I love him. It's amazing that even through all of this I still get butterflies when I see him. I was gone all day yesterday (which was good, I know...but hard too!) so by the time I walked into the hospital this morning, I was going crazy! My reasons for not getting out of the hospital more and getting away, aren't because I don't trust the staff to care for him, or because I don't think he's going to be ok, but because I miss him. When I'm not with him, I'm thinking about him, wanting to be with him, and not wanting to miss anything new! Moments like this morning, make the times I'm away from him not so hard. He always greets me with a great big smile, and his arms waving "hi"! Hugs and kisses always come when I get close to him. I just really love him. He's pretty amazing :)
Me: Did you have a good day yesterday? Cale: shook his head no Me: Were you sad? Cale: Nodded yes Me: Why were you sad? Cale: he pointed at me and then pulled me in for a big hug.
I don't want to forget how desperate I was for these moments. Every one of them make my heart swim and I feel like I'm walking on clouds, and I just never want it to go away. I hear him say "I love you" and there had been a time (not so long ago!!) that my heart wanted to hear those words so bad! I am so blessed! I was reading in Proverbs this morning, 20:12 says "Ears to hear and eyes to see-both are gifts from the Lord." It's huge that Cale is able to hear AND see, on top of all the other precious gifts we're receiving through progress every day!
Cale did great in therapy's yesterday I was told. Since he's been eating ice cream a lot, I had gone to the store Thursday and bought him a yummy kind. When I read the notes from yesterday about his speech session, Patricia had written that he had hit a new record with how many bites he had taken! He loved the ice cream! It's a super great thing, because today I was cleared to give him ice cream with out the therapist! She said anything that is "pudding-like", I'm allowed to give him! We have now entered a whole new season in this journey...lots of ice cream dates! :)!
I have heard quite a bit that a lot of times when they start eating, they will start to become more vocal. That's what I'm praying for! Cale is already starting to say more with his breath! Again today he's doing a lot more on his own and trying really hard to make it louder. It's like an adrenaline rush, when I think about him starting to talk and hearing his voice.

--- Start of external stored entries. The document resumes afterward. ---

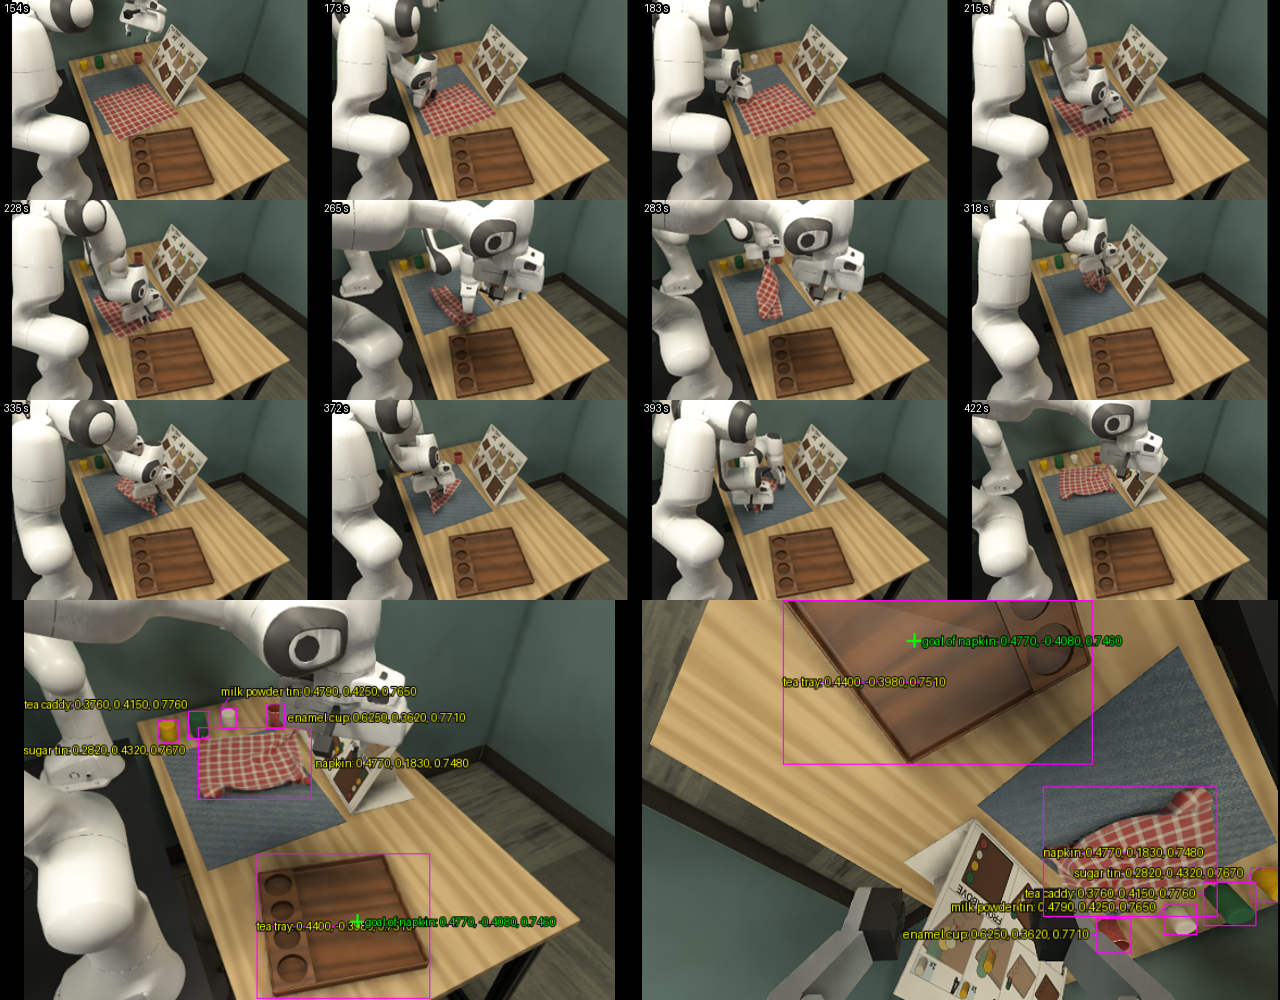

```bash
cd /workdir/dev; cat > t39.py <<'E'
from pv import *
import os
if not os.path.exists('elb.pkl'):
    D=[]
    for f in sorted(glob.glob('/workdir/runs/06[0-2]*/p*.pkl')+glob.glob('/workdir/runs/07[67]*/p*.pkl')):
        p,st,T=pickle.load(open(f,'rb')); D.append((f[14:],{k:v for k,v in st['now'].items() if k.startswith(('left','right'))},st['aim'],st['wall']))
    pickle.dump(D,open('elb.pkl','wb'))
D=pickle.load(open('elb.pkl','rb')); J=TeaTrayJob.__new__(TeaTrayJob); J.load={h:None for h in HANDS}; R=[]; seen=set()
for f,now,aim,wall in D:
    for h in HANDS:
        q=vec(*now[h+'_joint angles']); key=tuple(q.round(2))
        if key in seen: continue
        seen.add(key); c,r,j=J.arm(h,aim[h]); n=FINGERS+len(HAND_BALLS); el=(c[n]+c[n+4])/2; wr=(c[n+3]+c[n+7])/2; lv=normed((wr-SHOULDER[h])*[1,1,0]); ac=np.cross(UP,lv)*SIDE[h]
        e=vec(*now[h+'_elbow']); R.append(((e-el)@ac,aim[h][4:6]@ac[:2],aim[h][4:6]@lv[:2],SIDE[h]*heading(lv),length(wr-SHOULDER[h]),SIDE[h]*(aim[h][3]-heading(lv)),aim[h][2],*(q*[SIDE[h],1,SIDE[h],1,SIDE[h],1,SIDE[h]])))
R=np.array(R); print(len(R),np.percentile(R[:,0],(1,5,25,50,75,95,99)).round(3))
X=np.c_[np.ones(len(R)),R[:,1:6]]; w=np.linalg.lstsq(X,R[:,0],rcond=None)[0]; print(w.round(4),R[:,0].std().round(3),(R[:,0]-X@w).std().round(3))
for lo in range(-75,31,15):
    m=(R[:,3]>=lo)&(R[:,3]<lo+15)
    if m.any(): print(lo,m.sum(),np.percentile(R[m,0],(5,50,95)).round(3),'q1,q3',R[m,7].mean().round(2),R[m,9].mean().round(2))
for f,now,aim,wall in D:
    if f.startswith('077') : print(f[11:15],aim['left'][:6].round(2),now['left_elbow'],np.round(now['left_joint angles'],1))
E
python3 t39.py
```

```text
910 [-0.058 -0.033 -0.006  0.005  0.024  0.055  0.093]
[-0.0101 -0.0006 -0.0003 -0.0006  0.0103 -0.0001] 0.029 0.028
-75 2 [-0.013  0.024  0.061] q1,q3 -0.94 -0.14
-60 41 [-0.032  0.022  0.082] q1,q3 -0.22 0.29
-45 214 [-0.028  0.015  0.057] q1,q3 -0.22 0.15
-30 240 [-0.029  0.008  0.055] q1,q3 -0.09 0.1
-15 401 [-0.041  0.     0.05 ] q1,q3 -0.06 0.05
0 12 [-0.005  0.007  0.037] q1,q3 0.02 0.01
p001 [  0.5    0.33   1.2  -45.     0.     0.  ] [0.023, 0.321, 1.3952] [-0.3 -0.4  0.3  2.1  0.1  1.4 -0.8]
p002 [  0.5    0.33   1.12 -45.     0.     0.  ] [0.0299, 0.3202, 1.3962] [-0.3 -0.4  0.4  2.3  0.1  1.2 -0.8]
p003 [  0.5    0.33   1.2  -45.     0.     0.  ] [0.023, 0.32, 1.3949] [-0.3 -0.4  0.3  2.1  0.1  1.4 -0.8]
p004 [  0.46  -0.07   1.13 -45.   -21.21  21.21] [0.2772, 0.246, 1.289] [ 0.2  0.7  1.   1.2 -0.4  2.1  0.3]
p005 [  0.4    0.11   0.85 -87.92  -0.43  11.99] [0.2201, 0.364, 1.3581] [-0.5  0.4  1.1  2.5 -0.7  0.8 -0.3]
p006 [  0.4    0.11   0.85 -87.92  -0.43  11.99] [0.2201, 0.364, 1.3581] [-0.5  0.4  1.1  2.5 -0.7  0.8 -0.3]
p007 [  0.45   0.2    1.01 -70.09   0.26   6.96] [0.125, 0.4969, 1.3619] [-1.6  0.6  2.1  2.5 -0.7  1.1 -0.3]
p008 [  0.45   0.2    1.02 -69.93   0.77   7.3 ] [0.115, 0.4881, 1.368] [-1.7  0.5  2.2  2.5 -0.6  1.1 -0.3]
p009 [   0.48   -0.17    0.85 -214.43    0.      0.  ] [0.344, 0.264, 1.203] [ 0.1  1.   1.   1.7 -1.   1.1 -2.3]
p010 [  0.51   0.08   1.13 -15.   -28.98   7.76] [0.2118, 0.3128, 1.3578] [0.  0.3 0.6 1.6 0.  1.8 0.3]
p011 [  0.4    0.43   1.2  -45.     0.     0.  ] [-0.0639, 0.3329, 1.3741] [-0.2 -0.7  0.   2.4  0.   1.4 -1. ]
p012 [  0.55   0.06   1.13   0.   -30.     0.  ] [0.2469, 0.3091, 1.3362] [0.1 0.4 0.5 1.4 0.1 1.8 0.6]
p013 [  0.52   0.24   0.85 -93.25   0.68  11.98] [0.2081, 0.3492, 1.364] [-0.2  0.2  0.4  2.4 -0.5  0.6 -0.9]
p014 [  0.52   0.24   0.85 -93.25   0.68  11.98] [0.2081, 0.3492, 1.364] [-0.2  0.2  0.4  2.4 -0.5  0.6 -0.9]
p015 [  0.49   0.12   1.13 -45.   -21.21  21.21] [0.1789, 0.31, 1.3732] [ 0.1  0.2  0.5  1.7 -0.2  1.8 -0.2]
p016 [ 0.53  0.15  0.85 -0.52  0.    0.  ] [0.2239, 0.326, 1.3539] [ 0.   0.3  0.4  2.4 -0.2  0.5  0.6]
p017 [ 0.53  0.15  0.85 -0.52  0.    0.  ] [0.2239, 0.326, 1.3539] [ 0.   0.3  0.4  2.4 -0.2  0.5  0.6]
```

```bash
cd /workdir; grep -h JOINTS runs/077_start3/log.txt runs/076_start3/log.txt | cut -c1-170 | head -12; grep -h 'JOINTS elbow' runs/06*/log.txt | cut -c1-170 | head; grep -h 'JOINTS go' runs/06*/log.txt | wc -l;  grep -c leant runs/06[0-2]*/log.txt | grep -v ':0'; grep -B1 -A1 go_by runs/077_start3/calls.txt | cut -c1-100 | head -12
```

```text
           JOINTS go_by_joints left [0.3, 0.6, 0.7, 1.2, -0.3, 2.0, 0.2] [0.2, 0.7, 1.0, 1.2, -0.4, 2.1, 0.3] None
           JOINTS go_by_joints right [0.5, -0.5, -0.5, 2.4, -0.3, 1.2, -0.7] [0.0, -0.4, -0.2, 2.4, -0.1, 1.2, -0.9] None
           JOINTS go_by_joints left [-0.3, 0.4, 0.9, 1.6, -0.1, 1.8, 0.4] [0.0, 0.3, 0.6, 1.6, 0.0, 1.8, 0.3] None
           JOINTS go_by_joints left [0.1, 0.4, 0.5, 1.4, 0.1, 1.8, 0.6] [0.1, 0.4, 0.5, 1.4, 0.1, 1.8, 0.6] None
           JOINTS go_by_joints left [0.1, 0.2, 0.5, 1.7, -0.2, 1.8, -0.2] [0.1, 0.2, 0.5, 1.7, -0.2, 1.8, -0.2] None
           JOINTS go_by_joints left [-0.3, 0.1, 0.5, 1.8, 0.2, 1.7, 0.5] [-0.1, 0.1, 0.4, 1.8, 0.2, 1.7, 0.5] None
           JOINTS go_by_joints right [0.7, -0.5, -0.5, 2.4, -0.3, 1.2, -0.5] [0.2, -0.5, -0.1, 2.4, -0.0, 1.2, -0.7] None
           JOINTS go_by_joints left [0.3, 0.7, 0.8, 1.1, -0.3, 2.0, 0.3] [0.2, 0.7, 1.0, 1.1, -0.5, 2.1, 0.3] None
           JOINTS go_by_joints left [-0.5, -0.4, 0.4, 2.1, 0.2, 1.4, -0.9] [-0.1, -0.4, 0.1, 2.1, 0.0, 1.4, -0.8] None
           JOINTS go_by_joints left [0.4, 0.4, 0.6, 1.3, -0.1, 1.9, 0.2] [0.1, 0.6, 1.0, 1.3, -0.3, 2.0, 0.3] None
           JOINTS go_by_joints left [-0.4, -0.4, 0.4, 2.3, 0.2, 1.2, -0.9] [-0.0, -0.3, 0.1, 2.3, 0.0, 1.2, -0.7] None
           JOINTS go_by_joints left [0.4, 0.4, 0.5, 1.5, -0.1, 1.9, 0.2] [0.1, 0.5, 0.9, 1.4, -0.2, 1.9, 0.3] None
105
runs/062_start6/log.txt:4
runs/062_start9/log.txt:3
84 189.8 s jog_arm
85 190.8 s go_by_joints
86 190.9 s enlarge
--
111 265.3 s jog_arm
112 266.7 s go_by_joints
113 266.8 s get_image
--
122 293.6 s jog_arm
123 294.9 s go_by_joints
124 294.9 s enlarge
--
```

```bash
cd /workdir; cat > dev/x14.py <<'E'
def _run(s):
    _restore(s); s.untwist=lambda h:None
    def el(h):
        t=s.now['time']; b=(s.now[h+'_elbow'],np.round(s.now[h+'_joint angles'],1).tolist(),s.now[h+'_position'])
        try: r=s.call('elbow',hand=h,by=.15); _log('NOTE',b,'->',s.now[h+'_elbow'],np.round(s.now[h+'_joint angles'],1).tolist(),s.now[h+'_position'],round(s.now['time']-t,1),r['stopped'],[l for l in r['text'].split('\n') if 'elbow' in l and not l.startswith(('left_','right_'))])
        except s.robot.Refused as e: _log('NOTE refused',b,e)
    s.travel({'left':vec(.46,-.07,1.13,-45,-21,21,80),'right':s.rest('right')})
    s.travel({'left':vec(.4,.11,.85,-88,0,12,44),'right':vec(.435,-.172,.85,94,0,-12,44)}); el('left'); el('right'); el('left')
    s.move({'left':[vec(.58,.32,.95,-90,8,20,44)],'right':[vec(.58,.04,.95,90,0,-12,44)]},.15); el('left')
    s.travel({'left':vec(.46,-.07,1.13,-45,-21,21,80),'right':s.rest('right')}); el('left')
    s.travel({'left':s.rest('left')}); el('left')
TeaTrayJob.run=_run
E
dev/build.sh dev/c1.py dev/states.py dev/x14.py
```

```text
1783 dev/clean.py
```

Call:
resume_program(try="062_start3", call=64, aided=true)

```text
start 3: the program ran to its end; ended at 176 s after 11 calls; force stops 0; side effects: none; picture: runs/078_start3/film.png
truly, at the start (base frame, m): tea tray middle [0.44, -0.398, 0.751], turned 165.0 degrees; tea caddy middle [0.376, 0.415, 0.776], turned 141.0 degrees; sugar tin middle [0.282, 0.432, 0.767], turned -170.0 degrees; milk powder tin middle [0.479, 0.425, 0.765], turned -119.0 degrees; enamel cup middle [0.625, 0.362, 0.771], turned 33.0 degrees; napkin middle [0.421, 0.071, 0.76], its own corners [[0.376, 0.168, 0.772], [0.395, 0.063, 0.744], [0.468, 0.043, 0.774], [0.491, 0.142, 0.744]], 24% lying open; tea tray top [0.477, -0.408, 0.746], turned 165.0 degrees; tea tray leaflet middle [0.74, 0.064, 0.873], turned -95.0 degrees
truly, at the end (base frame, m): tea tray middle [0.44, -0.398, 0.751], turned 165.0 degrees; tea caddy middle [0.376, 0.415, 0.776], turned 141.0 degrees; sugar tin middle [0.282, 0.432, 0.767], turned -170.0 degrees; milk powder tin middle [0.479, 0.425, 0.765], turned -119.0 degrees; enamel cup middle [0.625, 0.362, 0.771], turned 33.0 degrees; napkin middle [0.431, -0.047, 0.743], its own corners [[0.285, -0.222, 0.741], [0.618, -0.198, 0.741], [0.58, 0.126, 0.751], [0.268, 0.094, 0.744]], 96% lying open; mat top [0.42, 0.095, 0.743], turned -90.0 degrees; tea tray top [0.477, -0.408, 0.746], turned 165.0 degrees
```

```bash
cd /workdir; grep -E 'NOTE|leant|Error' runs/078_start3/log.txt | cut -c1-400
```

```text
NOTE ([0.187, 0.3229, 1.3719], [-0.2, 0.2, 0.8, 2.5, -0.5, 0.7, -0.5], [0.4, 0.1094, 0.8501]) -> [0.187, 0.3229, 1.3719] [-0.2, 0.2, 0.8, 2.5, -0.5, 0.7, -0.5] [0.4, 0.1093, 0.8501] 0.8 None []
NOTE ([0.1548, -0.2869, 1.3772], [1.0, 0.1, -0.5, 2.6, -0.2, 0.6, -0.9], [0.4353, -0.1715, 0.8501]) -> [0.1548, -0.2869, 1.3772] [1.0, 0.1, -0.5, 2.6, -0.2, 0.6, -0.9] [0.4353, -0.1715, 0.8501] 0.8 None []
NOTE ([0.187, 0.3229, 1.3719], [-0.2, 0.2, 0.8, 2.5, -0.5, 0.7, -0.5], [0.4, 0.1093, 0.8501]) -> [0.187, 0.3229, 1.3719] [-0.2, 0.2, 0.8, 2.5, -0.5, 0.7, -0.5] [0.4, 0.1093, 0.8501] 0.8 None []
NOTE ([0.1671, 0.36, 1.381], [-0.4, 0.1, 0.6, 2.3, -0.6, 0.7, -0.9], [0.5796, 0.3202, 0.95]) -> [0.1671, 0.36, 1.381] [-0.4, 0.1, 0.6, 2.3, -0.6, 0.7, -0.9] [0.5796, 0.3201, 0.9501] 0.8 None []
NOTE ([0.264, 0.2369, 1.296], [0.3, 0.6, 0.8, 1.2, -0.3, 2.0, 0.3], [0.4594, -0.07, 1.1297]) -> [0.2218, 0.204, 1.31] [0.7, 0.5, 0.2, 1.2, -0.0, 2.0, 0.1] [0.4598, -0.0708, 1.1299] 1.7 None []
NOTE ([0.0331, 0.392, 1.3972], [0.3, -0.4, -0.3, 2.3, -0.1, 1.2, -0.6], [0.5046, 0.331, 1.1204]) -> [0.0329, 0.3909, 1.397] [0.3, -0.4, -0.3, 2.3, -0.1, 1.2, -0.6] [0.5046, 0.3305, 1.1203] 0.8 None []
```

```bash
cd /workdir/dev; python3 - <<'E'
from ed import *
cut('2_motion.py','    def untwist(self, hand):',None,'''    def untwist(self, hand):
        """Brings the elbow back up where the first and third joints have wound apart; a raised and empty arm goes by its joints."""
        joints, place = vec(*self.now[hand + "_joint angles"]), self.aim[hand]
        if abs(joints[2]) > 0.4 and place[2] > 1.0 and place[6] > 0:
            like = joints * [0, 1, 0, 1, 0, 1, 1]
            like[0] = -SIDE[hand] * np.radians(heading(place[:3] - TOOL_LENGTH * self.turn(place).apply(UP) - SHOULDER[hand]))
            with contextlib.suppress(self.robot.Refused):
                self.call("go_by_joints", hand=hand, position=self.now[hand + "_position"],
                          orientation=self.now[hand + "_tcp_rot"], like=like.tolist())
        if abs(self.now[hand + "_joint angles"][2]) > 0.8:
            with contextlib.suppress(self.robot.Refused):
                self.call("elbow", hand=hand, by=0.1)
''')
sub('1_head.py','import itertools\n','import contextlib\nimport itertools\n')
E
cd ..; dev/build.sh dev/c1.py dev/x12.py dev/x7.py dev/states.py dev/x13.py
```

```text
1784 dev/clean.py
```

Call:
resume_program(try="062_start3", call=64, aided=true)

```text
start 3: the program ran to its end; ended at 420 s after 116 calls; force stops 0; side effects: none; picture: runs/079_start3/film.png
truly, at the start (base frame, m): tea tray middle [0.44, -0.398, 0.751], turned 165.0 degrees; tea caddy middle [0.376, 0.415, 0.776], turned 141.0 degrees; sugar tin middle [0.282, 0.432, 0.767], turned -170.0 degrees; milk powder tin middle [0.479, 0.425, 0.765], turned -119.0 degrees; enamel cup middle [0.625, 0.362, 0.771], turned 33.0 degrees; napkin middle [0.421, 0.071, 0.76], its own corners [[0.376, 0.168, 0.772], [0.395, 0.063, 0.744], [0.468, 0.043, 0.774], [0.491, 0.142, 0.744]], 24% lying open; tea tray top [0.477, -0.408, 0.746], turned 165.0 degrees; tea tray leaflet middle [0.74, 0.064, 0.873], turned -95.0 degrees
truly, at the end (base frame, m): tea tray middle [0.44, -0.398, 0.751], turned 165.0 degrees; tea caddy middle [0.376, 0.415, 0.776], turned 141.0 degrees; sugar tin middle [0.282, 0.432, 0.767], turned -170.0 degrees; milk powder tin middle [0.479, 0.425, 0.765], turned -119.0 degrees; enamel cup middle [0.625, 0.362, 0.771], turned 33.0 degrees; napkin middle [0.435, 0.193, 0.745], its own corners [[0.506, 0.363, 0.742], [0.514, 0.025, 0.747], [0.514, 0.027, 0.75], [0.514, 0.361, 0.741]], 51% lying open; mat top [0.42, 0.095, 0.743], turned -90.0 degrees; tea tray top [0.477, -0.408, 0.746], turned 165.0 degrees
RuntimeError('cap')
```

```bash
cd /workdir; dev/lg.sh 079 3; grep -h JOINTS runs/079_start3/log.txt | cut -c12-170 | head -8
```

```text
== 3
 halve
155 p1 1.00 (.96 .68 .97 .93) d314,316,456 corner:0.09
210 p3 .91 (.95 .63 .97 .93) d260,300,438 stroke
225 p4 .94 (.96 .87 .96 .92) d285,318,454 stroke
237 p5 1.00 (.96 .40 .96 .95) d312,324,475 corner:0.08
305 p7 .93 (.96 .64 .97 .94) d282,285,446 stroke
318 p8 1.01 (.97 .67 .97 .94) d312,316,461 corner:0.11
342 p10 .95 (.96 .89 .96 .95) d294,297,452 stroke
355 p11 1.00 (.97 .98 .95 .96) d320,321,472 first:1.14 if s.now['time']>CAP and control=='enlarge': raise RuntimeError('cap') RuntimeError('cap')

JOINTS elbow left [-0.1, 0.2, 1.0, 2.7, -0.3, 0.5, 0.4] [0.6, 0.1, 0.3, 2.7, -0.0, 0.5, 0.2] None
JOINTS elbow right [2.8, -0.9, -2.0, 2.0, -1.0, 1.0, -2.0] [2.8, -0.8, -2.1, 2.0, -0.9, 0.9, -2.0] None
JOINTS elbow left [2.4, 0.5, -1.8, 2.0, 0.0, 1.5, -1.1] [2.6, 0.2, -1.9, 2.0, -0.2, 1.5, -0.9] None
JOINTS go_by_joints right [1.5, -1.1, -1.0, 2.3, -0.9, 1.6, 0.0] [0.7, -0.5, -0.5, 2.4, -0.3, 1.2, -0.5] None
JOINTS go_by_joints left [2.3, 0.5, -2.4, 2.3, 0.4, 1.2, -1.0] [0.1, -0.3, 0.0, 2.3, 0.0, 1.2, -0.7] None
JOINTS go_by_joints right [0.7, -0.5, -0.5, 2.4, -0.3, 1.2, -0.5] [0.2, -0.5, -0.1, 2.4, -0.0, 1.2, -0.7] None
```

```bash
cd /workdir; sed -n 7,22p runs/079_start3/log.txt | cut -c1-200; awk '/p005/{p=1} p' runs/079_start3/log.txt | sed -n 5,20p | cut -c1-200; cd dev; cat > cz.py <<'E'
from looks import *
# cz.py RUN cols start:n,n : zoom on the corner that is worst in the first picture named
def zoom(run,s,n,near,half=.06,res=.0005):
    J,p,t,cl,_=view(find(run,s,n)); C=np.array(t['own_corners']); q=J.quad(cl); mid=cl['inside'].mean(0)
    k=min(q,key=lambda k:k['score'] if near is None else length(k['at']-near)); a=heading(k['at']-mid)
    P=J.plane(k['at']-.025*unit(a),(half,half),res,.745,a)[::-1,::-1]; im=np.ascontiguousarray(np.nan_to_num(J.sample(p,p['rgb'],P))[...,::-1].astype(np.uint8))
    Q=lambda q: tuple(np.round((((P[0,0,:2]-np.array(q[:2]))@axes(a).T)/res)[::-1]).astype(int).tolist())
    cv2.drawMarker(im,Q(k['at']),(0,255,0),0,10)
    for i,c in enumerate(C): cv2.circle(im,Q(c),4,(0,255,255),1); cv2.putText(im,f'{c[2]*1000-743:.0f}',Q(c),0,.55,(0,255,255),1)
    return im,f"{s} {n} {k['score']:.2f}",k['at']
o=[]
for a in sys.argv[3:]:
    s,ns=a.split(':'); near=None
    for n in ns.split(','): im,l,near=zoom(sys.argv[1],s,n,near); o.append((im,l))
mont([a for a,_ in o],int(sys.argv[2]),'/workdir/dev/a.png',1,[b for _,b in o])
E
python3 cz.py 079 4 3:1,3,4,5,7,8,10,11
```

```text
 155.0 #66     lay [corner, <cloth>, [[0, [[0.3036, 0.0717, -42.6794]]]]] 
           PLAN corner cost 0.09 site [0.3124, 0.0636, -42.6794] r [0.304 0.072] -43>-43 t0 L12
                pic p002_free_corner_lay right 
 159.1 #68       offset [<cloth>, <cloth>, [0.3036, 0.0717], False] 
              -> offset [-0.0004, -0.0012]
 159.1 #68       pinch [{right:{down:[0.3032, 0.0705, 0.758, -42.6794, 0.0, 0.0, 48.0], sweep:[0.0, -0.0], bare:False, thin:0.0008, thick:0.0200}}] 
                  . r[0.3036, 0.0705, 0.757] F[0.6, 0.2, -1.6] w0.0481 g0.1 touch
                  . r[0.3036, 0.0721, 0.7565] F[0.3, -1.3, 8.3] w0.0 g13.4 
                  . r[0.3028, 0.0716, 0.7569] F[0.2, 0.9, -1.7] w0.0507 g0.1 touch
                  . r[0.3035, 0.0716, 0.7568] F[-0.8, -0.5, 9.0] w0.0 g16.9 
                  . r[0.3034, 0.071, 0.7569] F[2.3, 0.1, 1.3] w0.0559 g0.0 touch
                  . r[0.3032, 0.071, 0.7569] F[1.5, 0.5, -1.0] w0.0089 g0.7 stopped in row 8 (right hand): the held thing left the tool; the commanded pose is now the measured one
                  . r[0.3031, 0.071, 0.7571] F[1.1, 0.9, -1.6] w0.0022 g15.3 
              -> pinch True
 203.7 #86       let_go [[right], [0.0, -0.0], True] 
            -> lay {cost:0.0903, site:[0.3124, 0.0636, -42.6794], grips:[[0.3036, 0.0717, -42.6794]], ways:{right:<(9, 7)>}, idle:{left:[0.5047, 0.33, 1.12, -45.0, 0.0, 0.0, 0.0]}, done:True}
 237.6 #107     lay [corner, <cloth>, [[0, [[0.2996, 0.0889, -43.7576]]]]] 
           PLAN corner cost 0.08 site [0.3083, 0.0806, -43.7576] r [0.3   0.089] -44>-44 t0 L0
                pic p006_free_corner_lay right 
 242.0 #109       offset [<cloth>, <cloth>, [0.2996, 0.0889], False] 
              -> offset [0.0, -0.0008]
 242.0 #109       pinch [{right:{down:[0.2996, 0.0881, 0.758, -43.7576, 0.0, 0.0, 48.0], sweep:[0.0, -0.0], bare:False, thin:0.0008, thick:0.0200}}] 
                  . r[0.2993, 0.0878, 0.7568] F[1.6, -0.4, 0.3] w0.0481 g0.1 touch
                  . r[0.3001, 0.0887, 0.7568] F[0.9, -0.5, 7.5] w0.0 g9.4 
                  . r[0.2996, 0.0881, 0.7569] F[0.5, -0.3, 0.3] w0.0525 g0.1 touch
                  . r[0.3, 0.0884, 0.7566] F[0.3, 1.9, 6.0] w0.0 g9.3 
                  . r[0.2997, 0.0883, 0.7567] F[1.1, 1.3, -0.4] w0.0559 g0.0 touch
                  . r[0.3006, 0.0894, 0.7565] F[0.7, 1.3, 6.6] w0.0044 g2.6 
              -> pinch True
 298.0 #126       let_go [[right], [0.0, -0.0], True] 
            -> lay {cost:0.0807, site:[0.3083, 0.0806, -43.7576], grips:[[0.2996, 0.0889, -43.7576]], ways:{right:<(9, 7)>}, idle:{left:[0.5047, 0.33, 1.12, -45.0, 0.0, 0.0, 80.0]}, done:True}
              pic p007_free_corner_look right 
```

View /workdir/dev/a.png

I so long to hear it!
I was talking today with Rachel about how Cale has joy. He's not just miserable and mopey, but he's joyful. How awesome that because of Christ, a husband and wife, going through a crazy hard journey like this, are BOTH able to have joy. God is good. I was praying this afternoon, and heard myself say that I was overwhelmed with joy. Such a God thing! It's not because everything is going so good and I have nothing to worry about. There is still a full plate in front of me, BUT God is so much more than anything this world has to offer. I may not fully understand all that God is while I'm here on earth, and that's okay. It just means that even when we're not happy about things here, and it's all kind of stinky, we can still live life joyfully-even when it's not Christmas ;)
"May the God of hope fill you with all joy and peace as you trust in him, so that you may overflow with hope by the power of the Holy Spirit."